Slowly, Leitos approached his grandfather, heart swelling, tears brimming. He caught the old man in a fierce hug, feeling as though a part of himself that had been long dead was blossoming into new, vibrant life. Adham returned the embrace.
At last they broke apart, and Leitos faced Ba’Sel with a hopeful grin. “Where is Zera? Have you hidden her away somewhere?”
“There is no time to explain,” Ba’Sel said distractedly. “If our enemies have not found their way into the lower passages by now, they soon will.”
“Is she safe?” Leitos asked. “At least you can tell me that.”
Ba’Sel raised himself up to his full height. “I share your concern,” he said stiffly. “She is as a daughter to me.”
“But is she alive?” Leitos pressed.
“I have little doubt that she is,” Ba’Sel said.

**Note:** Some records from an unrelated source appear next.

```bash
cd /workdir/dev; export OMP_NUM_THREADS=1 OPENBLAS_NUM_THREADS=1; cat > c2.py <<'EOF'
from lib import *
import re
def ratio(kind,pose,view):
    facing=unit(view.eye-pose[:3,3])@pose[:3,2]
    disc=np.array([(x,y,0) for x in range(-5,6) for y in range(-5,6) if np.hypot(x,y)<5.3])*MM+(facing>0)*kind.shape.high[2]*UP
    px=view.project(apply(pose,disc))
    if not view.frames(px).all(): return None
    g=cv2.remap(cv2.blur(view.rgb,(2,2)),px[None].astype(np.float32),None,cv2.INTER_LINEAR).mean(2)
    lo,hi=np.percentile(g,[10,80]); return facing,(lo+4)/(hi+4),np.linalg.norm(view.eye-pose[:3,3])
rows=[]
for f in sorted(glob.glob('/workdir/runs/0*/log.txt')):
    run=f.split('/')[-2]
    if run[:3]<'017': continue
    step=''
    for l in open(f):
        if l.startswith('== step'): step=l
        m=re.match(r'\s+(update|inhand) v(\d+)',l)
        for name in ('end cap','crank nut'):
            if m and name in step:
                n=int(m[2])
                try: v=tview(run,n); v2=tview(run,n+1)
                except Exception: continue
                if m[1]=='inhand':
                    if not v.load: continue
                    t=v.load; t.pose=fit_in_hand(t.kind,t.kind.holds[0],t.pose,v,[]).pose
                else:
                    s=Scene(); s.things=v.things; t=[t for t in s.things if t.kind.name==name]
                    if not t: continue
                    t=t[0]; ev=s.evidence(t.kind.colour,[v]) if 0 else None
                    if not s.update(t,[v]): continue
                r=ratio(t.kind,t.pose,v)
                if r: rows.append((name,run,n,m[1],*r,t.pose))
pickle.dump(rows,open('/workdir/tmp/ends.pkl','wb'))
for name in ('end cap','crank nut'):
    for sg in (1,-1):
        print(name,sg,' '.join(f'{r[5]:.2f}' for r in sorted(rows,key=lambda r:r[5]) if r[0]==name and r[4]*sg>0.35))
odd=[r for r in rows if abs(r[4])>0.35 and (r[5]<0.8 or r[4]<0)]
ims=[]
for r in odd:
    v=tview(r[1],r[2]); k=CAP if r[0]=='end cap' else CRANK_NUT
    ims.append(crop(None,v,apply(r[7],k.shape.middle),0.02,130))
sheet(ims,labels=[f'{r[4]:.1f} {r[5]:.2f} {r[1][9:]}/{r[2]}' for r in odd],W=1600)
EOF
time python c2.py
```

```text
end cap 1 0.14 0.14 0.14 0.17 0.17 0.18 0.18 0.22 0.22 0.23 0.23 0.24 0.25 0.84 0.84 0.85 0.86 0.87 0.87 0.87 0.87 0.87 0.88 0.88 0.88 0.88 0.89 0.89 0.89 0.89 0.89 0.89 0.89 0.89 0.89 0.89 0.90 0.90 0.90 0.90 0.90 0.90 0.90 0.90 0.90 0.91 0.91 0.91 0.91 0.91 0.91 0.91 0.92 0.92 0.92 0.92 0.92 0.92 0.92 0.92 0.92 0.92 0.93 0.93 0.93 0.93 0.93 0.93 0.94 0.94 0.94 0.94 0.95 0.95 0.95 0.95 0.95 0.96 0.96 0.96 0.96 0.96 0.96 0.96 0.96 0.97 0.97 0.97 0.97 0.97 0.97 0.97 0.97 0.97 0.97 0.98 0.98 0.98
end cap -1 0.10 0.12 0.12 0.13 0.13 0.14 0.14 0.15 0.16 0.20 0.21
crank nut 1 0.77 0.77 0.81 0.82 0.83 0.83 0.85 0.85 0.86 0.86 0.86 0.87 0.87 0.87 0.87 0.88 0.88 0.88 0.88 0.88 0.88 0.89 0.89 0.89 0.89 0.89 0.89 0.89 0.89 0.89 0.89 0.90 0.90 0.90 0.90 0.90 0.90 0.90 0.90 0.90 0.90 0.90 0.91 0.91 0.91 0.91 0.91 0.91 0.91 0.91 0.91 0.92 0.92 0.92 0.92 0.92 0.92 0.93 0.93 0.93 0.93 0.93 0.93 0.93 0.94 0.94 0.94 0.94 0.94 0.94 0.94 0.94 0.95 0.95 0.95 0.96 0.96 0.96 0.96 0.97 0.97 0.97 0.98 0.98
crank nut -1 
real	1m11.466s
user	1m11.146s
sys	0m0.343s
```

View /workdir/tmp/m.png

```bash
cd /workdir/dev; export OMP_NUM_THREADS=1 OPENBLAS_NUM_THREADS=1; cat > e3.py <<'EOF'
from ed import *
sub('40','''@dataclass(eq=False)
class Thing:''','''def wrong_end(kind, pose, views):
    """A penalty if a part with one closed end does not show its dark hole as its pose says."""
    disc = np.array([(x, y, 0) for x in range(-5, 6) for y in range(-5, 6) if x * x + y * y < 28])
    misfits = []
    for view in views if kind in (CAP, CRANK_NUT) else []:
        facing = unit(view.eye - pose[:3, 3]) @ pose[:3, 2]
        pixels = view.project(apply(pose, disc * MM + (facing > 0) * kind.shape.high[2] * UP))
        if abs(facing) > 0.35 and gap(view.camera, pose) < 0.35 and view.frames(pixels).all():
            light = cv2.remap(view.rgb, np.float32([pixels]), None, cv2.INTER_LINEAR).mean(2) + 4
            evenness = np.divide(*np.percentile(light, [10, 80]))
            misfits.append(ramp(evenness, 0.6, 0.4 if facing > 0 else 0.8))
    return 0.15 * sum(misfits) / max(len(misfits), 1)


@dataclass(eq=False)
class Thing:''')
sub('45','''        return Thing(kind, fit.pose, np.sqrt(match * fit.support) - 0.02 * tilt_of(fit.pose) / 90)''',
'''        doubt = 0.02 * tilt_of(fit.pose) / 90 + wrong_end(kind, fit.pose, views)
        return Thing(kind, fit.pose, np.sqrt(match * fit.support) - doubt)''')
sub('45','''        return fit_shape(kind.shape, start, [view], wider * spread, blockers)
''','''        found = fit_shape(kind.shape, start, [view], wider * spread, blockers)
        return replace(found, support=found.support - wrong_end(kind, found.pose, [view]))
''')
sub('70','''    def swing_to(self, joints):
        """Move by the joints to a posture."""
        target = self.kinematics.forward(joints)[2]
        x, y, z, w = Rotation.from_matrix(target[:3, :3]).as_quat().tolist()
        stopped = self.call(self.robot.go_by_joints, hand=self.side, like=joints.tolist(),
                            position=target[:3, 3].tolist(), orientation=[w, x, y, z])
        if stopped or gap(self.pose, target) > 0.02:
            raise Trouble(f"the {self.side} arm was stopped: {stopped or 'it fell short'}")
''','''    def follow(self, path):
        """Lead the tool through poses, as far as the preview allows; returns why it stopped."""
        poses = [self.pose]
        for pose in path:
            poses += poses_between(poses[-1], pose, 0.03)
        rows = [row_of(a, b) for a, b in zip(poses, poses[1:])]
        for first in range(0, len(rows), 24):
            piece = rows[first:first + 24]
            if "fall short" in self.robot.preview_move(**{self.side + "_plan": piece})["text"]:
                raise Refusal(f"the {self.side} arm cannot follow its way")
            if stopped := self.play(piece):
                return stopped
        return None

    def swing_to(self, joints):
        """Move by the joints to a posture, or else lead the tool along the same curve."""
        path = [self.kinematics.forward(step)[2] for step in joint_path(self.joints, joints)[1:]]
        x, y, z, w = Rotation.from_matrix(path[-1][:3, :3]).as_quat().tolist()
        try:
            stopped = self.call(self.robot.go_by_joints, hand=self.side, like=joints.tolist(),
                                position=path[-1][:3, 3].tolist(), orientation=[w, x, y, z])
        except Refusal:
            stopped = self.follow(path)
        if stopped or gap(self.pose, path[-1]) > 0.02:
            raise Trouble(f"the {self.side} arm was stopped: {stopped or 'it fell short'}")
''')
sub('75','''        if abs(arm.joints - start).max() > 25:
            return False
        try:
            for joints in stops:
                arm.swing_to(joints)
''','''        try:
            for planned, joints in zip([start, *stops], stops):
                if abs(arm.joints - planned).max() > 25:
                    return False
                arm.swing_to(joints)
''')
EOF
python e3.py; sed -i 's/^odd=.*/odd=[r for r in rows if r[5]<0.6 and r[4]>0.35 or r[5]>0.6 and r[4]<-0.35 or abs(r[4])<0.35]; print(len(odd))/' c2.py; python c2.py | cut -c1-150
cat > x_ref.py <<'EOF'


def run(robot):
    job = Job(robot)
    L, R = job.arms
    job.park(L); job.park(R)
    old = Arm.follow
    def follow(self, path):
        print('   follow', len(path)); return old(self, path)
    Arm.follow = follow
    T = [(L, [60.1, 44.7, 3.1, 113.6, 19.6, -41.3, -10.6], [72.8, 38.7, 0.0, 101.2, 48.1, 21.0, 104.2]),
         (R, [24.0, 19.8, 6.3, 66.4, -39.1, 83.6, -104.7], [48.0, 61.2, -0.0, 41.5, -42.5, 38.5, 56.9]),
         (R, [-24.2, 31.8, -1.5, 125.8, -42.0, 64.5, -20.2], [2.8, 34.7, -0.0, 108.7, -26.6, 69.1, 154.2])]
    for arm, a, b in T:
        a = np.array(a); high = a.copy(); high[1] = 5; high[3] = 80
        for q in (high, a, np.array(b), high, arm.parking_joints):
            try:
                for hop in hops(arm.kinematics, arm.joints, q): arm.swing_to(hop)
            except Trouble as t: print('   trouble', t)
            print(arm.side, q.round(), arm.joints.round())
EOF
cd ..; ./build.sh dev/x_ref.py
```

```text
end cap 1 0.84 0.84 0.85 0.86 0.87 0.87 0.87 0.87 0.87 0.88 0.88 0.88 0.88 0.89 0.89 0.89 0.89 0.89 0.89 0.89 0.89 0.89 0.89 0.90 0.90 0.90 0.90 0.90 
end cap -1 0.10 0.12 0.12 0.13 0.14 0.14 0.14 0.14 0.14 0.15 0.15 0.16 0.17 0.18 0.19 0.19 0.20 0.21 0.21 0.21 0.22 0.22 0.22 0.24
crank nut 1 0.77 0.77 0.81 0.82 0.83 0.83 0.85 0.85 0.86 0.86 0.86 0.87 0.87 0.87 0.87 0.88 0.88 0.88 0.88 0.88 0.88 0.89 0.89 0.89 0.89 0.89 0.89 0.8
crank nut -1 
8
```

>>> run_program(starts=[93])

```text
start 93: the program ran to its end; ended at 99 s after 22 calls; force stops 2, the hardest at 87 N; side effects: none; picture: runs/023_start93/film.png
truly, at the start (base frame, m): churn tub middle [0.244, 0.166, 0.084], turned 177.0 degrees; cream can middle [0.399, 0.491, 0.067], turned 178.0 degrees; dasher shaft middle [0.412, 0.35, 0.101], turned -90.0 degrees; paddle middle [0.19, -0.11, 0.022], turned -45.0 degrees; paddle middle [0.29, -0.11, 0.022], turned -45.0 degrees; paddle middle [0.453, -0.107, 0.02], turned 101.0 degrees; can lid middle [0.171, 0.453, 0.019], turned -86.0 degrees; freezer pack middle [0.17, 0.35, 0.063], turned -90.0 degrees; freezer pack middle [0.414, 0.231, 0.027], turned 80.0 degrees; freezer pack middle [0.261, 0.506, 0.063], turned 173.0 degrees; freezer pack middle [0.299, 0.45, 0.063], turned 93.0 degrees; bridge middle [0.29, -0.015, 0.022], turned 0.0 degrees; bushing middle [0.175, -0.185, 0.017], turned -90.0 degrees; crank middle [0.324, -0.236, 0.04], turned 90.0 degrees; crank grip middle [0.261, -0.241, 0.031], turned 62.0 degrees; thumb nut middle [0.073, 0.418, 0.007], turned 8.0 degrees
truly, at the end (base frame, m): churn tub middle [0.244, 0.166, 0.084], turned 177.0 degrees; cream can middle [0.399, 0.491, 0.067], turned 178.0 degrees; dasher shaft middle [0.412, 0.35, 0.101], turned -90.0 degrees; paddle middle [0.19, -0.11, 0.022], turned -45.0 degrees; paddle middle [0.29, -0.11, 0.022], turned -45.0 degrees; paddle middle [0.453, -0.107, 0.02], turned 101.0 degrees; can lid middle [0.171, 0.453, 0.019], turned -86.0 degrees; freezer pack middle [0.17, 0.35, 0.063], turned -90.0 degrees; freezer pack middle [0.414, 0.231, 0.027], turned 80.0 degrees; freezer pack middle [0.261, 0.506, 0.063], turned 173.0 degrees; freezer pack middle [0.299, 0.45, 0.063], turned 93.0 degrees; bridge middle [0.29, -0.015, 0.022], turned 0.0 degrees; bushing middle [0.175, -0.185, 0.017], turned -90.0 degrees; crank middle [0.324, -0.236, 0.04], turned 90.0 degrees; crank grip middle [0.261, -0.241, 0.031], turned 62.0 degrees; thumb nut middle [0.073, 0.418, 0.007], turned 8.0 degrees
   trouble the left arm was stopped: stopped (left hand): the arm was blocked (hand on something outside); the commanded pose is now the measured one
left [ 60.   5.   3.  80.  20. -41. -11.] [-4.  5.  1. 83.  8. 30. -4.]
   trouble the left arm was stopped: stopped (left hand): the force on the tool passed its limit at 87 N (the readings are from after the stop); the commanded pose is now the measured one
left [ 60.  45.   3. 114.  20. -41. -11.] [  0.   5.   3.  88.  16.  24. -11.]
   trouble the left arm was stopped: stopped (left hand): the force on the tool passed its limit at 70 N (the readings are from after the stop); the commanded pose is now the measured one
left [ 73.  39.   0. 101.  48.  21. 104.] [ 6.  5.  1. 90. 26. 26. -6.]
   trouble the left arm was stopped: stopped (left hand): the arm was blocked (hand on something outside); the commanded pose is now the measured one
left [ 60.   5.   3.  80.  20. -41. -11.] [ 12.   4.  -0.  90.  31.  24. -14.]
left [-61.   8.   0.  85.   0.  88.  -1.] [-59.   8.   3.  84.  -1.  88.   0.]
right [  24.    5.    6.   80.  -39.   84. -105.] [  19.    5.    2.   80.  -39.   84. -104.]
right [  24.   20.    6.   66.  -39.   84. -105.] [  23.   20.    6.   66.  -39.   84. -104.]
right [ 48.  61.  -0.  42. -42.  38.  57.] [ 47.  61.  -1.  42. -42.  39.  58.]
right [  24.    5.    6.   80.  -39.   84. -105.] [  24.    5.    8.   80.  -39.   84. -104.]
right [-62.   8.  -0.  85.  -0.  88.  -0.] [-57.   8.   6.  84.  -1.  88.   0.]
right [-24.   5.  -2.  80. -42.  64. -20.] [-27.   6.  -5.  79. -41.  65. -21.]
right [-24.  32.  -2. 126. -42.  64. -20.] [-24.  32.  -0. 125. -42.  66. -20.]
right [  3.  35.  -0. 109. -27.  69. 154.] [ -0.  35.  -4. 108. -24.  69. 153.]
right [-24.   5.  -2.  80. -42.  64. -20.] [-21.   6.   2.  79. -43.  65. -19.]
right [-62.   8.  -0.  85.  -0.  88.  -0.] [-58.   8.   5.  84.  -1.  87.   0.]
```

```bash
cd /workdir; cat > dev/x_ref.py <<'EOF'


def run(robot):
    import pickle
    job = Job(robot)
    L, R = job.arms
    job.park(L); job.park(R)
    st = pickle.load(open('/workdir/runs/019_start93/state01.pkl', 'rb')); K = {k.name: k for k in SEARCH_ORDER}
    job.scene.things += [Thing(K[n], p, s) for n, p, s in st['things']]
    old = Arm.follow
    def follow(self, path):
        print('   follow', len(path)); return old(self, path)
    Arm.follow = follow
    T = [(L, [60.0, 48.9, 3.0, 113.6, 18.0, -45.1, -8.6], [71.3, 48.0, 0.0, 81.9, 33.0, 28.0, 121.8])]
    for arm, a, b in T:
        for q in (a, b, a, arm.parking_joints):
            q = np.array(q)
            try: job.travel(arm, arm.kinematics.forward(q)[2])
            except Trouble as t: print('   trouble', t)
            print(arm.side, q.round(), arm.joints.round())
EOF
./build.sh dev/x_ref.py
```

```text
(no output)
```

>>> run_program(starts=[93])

Before Leitos could ask anything else, Ulmek trotted up with a harried expression. “Word has come that Alon’mahk’lar have passed under the Arch of Tracien and are converging on the Gates of the Sleeping Jackal.”
“How many?” Ba’Sel asked.
Ulmek swallowed. “Hundreds. An equal force marches from the south. Thank the gods that neither group is led by their wolves. Nevertheless, we have little time before they attack.”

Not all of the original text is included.